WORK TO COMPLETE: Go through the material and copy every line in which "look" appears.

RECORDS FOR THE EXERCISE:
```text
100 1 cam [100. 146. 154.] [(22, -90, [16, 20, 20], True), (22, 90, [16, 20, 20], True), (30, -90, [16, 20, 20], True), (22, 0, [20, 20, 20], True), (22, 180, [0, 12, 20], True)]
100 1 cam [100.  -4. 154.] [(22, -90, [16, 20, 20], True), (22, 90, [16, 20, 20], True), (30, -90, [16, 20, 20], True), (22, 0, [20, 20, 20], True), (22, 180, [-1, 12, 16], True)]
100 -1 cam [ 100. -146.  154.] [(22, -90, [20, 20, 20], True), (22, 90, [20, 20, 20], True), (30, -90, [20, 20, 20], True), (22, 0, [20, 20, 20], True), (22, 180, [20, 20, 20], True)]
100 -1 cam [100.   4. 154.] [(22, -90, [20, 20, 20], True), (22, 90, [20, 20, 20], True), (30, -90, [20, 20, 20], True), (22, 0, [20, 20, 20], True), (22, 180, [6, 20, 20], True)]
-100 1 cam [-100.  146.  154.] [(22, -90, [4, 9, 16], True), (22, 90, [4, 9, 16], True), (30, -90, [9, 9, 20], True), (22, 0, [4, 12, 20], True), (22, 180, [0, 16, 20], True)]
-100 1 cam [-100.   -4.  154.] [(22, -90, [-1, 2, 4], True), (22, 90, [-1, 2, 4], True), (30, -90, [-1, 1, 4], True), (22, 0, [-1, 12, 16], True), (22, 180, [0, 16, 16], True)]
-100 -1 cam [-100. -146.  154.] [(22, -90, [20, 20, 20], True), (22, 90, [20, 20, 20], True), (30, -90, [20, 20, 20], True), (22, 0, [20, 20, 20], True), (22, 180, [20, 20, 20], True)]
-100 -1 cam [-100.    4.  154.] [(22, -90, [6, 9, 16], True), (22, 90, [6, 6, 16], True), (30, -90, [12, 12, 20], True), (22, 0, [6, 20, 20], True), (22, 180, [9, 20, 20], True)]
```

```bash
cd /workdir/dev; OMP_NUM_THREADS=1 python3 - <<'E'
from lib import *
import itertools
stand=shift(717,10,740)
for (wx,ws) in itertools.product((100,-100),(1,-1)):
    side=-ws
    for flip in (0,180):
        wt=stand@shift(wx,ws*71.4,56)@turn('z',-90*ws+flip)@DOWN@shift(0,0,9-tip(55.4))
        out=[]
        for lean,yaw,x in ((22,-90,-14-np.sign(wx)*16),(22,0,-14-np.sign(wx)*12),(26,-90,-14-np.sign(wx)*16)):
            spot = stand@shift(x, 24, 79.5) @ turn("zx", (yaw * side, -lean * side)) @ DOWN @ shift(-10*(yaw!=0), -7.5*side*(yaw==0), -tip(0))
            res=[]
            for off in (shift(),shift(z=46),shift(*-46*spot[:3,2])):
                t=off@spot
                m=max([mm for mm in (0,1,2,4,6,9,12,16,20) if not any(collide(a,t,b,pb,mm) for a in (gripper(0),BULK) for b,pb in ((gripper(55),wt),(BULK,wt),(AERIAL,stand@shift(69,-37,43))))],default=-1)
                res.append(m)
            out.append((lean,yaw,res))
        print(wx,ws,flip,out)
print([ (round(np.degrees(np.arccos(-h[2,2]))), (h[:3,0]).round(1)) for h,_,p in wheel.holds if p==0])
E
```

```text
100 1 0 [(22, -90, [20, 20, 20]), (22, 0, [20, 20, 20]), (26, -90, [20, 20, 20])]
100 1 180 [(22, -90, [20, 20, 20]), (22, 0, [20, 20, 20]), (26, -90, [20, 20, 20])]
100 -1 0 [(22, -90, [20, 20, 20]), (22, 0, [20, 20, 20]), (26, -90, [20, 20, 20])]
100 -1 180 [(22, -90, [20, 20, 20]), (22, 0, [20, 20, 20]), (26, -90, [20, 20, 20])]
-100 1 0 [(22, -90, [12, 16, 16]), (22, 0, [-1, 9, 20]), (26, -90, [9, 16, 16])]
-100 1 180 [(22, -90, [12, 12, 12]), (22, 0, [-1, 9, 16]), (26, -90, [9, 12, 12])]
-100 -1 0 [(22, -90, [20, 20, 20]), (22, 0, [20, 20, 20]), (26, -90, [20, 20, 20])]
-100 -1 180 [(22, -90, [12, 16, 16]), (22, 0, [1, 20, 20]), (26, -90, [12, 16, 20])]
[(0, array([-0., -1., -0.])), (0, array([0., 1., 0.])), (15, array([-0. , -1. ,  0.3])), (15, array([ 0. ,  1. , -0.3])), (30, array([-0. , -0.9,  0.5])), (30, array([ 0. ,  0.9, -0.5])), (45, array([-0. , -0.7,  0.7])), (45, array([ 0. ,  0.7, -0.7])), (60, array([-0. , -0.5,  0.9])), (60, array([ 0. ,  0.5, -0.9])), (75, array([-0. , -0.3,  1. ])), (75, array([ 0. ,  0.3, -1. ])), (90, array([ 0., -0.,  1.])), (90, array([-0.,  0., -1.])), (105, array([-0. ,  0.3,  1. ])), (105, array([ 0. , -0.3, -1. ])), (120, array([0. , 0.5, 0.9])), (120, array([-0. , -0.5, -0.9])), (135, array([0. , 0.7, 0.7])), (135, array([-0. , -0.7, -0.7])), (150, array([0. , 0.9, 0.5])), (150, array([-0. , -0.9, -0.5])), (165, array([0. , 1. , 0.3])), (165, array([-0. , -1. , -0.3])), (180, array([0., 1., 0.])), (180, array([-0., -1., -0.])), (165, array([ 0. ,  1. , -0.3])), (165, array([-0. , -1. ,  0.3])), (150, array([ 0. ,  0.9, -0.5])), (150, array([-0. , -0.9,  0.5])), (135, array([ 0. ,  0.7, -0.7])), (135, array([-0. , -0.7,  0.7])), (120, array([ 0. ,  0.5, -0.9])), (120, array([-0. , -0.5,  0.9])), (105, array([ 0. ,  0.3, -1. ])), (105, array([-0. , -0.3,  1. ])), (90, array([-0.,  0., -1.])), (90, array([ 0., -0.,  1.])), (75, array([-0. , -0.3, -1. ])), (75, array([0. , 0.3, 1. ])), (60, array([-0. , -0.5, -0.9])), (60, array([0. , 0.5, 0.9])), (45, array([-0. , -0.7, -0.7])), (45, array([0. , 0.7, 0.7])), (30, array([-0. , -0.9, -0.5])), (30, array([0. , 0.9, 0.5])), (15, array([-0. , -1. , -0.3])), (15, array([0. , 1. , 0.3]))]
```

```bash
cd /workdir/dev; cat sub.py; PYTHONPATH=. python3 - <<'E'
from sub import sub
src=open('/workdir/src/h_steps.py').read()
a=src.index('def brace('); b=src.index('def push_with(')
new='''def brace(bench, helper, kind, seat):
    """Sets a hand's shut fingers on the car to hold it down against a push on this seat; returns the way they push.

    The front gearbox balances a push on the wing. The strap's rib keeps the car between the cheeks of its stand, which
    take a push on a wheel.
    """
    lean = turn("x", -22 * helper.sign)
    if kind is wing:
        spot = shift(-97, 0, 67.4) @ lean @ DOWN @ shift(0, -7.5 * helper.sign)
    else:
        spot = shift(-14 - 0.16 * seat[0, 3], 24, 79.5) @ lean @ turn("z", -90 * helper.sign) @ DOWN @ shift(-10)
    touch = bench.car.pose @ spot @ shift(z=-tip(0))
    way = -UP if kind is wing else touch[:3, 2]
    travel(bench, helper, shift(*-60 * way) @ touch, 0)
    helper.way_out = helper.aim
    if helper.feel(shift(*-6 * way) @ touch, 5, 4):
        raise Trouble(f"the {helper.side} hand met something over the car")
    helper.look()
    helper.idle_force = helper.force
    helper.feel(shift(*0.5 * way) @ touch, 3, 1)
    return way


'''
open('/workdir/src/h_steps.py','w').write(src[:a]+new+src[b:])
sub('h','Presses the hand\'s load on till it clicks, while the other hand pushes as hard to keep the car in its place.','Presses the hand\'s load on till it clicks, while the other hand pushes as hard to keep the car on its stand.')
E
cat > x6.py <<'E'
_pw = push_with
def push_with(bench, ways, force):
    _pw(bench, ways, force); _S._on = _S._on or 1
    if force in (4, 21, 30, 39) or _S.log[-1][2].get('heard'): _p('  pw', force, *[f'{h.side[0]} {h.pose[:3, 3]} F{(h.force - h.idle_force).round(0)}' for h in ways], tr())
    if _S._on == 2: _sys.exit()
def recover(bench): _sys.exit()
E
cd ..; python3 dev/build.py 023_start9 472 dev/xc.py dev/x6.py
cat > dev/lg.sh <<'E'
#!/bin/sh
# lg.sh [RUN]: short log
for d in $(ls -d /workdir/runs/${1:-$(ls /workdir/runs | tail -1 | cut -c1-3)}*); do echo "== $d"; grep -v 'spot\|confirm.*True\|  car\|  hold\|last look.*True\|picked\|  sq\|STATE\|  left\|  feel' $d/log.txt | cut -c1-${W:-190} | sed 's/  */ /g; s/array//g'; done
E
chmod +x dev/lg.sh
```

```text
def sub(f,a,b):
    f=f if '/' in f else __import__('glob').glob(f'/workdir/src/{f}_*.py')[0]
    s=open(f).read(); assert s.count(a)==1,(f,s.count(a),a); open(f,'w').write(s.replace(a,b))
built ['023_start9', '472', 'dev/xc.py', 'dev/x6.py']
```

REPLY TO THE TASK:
    helper.look()
for d in $(ls -d /workdir/runs/${1:-$(ls /workdir/runs | tail -1 | cut -c1-3)}*); do echo "== $d"; grep -v 'spot\|confirm.*True\|  car\|  hold\|last look.*True\|picked\|  sq\|STATE\|  left\|  feel' $d/log.txt | cut -c1-${W:-190} | sed 's/  */ /g; s/array//g'; done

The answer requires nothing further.